THE PERFECT INCISION

Arthur Cummings
Published: Friday, October 2, 2015
Mike Adams MA, MB BChir, FRCOphth
The creation of the perfect incision in cataract surgery is an exercise in adaptation to the patient, the surgeon and the available instruments, with the goal of avoiding induced astigmatism and creating a watertight wound with as little trauma to the eye as possible, said Mike Adams MA, MB BChir, FRCOphth, Oxford University Hospital, Oxford, UK.
“To achieve a perfect incision you’re going to need four things: the perfect patient, the perfect eye, the perfect instruments and the perfect surgeon. We all know the first two are impossible, but we have to hope that the last two are possible,” Mr Adams told a Young Ophthalmologists Symposium at the 19th ESCRS Winter Meeting in Istanbul, Turkey.
The first requirement for a good cataract incision is that it provides good access to the eye for surgery. Temporal incisions are better than superior incisions in that regard and are necessary when a patient has a large brow. In addition, in studies conducted using 3.0mm blades, temporal incisions induced less astigmatism than superior incisions, due to the ellipsoidal shape of the cornea.
But superior incisions also have their advantages. For example, they are protected by the eyelid from postoperative trauma. In addition, the brow supports the surgeon’s hands, which can be very helpful for trainee surgeons. Furthermore, in research conducted at the Bascom Palmer Institute, inferotemporal incisions appeared to be associated with a high risk of infection. That may be a result of the wound’s location in the tear lake, where it is more exposed to bacteria.
Meanwhile, there have been reports that smaller, 2.2mm blades may reduce the disadvantage of superior incisions regarding astigmatism. Smaller temporal wounds may also be less vulnerable to infection than the 3.0mm temporal incisions used in the past.
Incisions for cataract surgery must also provide good access to the anterior chamber. In most countries corneal incisions are by far the most commonly used. They are quicker to perform and easier to learn. An important rule to remember is that the further from the optical zone the incision is, the less astigmatism it will induce.
Scleral wounds by contrast involve a peritomy, diathermy dissection of the tunnel with a crescent knife and then finally entering the eye with the keratome. However, scleral wounds are very useful when it is necessary to implant a rigid PMMA lens, since the large incisions needed produce a negligible astigmatic effect compared to corneal incisions. Scleral wounds also have far less risk of leaking than corneal wounds and also tend to have a more consistent shape postoperatively.
Mr Adams noted that there remains some controversy over which corneal wound architecture provides the best postoperative coaptation with the epithelium. In a study carried out by Howard Fine MD in Oregon, USA, in 2007, optical coherence tomography (OCT) examination showed that, unexpectedly, the three-plane incisions actually had poorer coaptation than the stab incisions. Moreover, the stab incision did not result in a vertical wound straight into the cornea, but instead the internal stromal faces of the wound realigned into a curve, forming a very good seal and a smooth surface.
However, in another study carried out that same year by Dan Calladine FRCOphth and Richard Packard FRCS in the UK, stab incisions resulted in loss of coaptation compared to multi-plane incisions, with gaps in the stromal layers. That may be because they injected viscoelastic into the eye through a paracentesis prior to making the incisions.
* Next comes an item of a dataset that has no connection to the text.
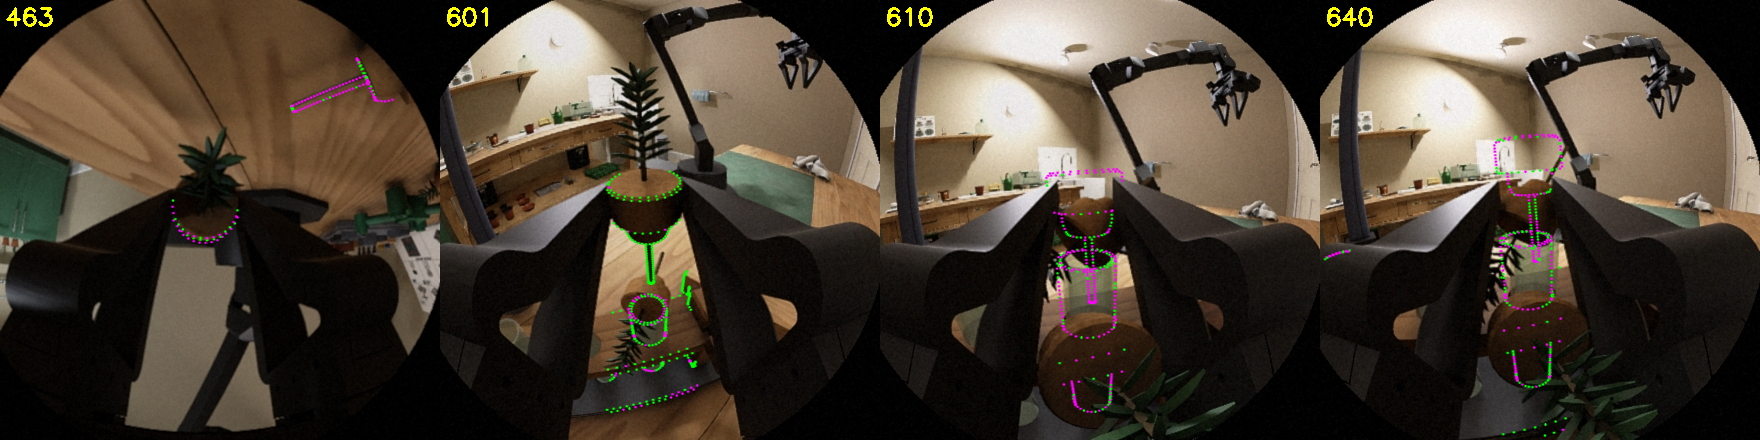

“When you press the knife in, the cornea flattens a little ahead of your blade and when you take the blade out and the cornea springs back to its natural shape, you find you’ve created a curve with the stab incision. However, if the eye is hard because you've filled it up with Healon there is less flattening of the cornea with a stab wound when you put a blade in,” said Mr Adams.
A cataract incision also needs to be a good fit for the phaco instrument, Mr Adams said. It should be tight enough to ensure a stable anterior chamber, but loose enough to avoid pinching the phaco probe’s irrigation sleeve, or stretching the wound and impairing its closure at the end of the procedure. Moreover, with a too-tight wound, movement of the phaco probe will cause the eye to move as well.
Mr Adams noted that different blades perform differently when making a surgical incision in the cornea. For example, a steel trapezoidal blade with a pronounced shoulder may surge into the anterior chamber once the shoulder has passed through the cornea and inadvertently catch the capsule as a result. Similarly, diamond knives are so sharp that in the hands of an inexperienced surgeon they may pass much further through the cornea than intended.